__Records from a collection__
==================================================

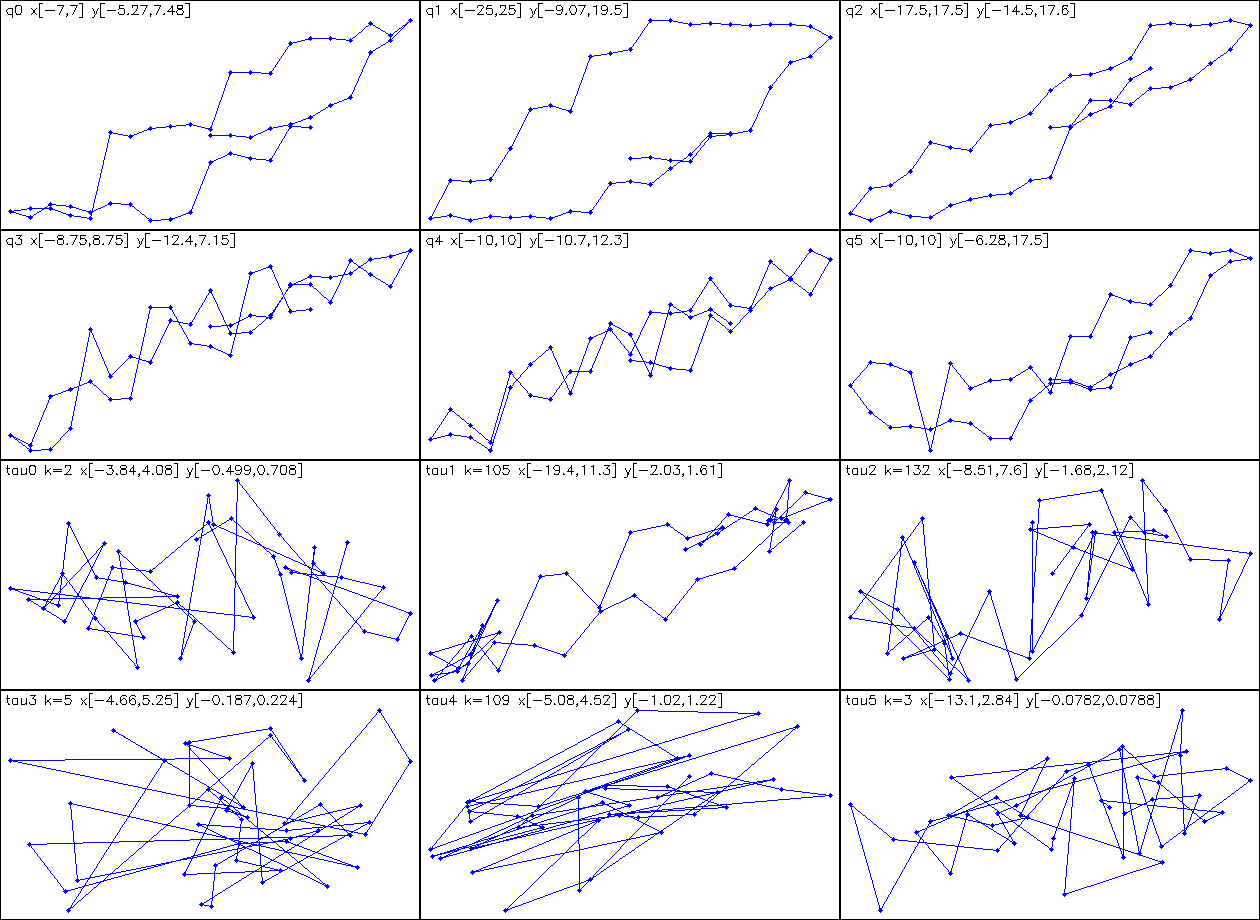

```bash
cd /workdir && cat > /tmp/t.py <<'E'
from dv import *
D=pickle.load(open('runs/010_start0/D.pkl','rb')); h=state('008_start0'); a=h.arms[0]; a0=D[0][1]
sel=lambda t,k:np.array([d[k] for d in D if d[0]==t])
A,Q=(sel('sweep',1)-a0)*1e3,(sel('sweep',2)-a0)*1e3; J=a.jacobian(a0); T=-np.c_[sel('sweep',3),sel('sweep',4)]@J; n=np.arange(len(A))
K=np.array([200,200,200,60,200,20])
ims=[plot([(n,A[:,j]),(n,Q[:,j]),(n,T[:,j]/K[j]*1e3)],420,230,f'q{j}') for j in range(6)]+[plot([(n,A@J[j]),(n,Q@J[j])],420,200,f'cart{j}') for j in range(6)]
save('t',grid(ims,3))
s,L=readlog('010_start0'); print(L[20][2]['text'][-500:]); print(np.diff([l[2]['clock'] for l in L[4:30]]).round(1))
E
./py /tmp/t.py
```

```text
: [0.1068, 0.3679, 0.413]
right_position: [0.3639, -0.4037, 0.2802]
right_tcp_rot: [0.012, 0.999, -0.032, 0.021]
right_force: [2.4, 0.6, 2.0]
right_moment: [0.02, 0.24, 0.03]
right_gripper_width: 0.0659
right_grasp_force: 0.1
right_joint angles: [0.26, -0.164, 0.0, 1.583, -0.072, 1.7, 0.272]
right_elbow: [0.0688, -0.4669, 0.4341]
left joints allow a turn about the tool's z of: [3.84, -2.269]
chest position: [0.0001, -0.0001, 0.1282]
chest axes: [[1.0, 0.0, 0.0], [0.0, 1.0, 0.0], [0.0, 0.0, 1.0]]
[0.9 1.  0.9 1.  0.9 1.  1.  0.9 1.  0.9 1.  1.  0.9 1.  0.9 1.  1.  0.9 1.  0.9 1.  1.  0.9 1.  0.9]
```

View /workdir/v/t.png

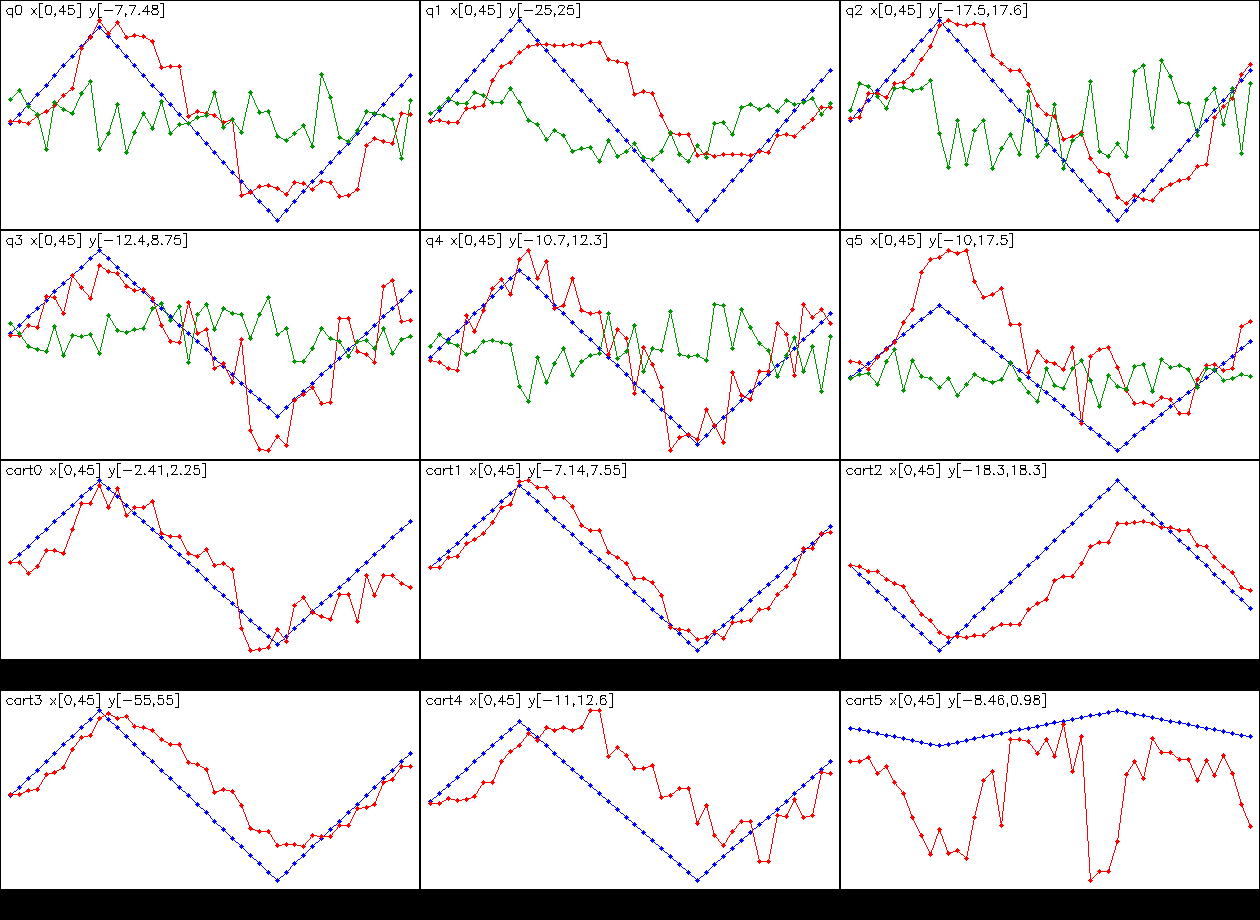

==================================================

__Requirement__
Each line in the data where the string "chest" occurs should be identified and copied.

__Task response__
chest position: [0.0001, -0.0001, 0.1282]
chest axes: [[1.0, 0.0, 0.0], [0.0, 1.0, 0.0], [0.0, 0.0, 1.0]]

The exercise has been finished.